C’est un sentiment malheureusement universel. Mais l’histoire, c’est vraiment celle de ma réalisatrice qui l’a vécue par deux fois. Par sa maman premièrement et par sa propre endométriose, diagnostiquée si tardivement. C’est ce qu’on pourrait qualifier de « syndrome méditerranéen », selon lequel les femmes noires sont véritablement rejetées par le corps médical. Et dans son cas, elle a connu cette situation à travers sa maman et par elle-même !
Double horreur… Ta façon d’incarner Anansi, la douleur, est particulièrement fine : on la ressent surtout dans les moments d’absence de ton personnage. C’est très subtil. Est-ce la direction d’Aude N’Guessan Forest qui t’a menée sur ce jeu ?
Aude tenait à ce que la douleur soit contenue. Pour refléter cette tendance que les femmes ont, de prendre sur elles, de cacher leurs douleurs. Pour éviter que l’on pense qu’elles exagèrent par exemple. Aude voulait vraiment que la douleur soit précise : qu’elle soit terrible, mais très intérieure.
La narration prend principalement place dans un salon de coiffure, à l’ambiance si chaleureuse et bienveillante. Est-ce que ce lieu contribue à développer le personnage ?
Bien sûr ! Le but était aussi de dépeindre un personnage très en phase avec ses origines, sa culture, au-delà d’Anansi. Le salon représente pour les femmes noires une sorte de thérapie. C’est souvent tabou d’aller consulter pour parler de sa souffrance par exemple. Alors que le salon de coiffure, c’est un lieu où on parle librement de tout. Les gens sont amusés par ces scènes quotidiennes dans le salon de coiffure. Pour les femmes qui s’y rendent, c’est un point de rendez-vous où l’on parle, où l’on reste pendant des heures. Donc effectivement, le cadre contribue pleinement à l’immersion à la fois en tant qu’acteur et en tant que spectateur selon moi.
Et toi, comment es-tu passée de spectatrice à actrice ?
J’ai toujours voulu faire ça. Peut-être pas pour les bonnes raisons au début d’ailleurs. Mais ça ne fait rien, car j’ai mûri depuis ! Lorsque j’observais les actrices, je les voyais dotées d’une liberté qui me paraissait inédite. Je me demandais comment elles étaient capables de faire passer autant d’émotions. Je les voyais sur les tapis rouges, j’étais subjuguée. À l’époque, elles représentaient pour moi une forme de confiance en soi impensable. Ce n’est pas banal quand je dis ça. Plutôt comme une libération intérieure pour arriver à une sorte de sublimation de sa propre personne. J’ai pensé « c’est ça qu’il me faut » : pouvoir dire ce que je pense, me mouvoir comme je le sens, être libre.

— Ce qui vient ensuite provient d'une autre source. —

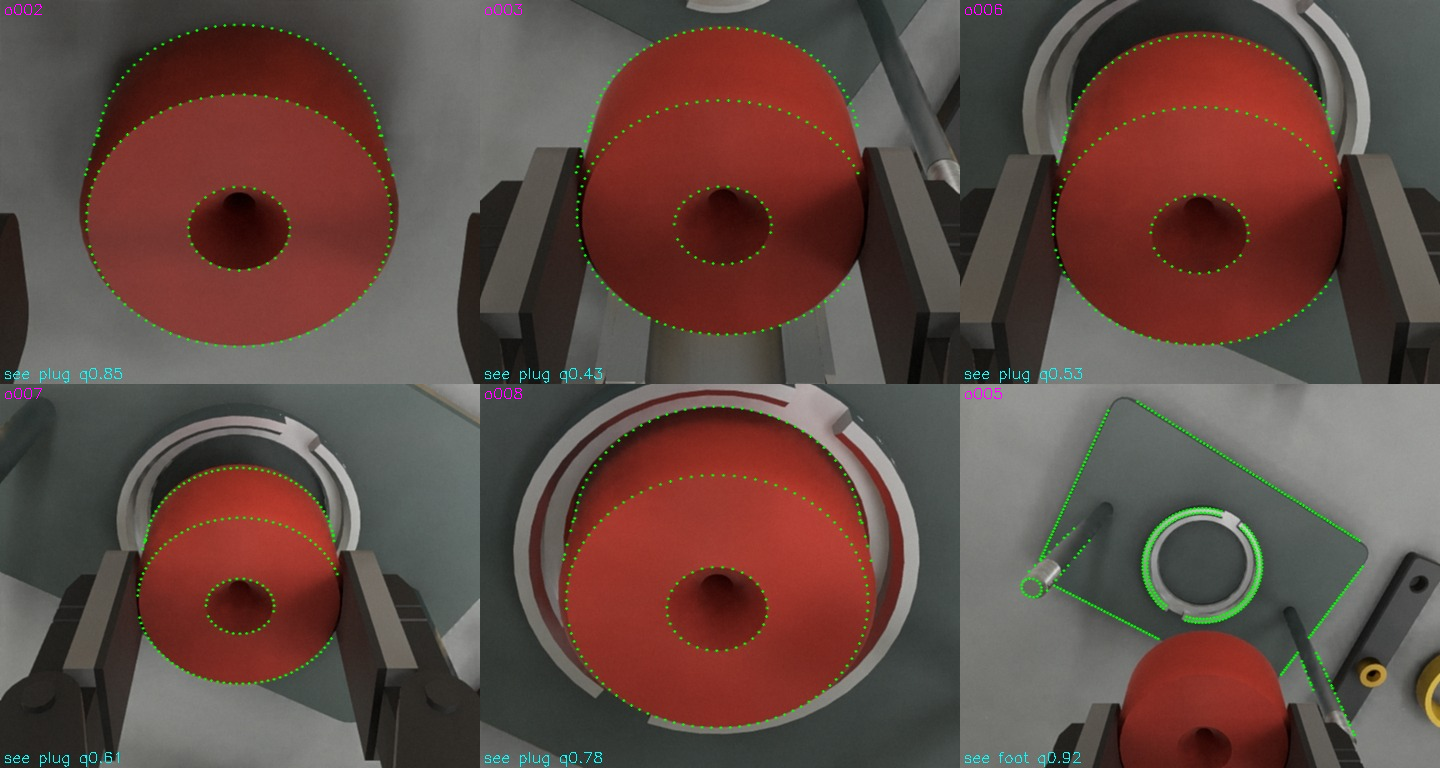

En premier lieu, j’ai commencé par une année aux Cours Florent, et puis j’ai continué à l’association 1000 visages d’Houda Benyamina. Ça a été un tremplin, j’ai beaucoup appris là-bas !
Si tu devais évoquer le souvenir d’une personne qui a initié quelque chose en toi, d’un point de vue cinéma, qui serait-ce ?
Comme ça, j’évoquerais deux personnes : mon agent actuel, que j’aime beaucoup parce qu’il me pousse artistiquement parlant. Et puis je pense inévitablement à mon professeur pendant l’année du Cours Florent. J’ai eu beaucoup de chance de tomber sur Marc Voisin. Il a su nous diriger et nous recadrer à une période où on se laissait un peu aller, sans véritablement s’approcher de notre but, en tant qu’étudiants.
On faisait beaucoup la fête, on ne prenait pas les choses assez au sérieux. Alors, il nous a remis à notre place. Il nous a fait comprendre que le métier ne se résumait pas aux heures de cours que nous avions. Que les gens ne viendraient pas nous chercher, que personne n’a besoin de nous dans le milieu. Que si on ne se bouge pas nous-même, on n’ira nulle part. Ce qu’il nous a dit ce jour-là, n’est pas tombé dans l’oreille d’une sourde. Je suis bien reconnaissante pour ce remontage de bretelles ! Finalement, me voilà en festival, à défendre un film dont je suis fière (rires).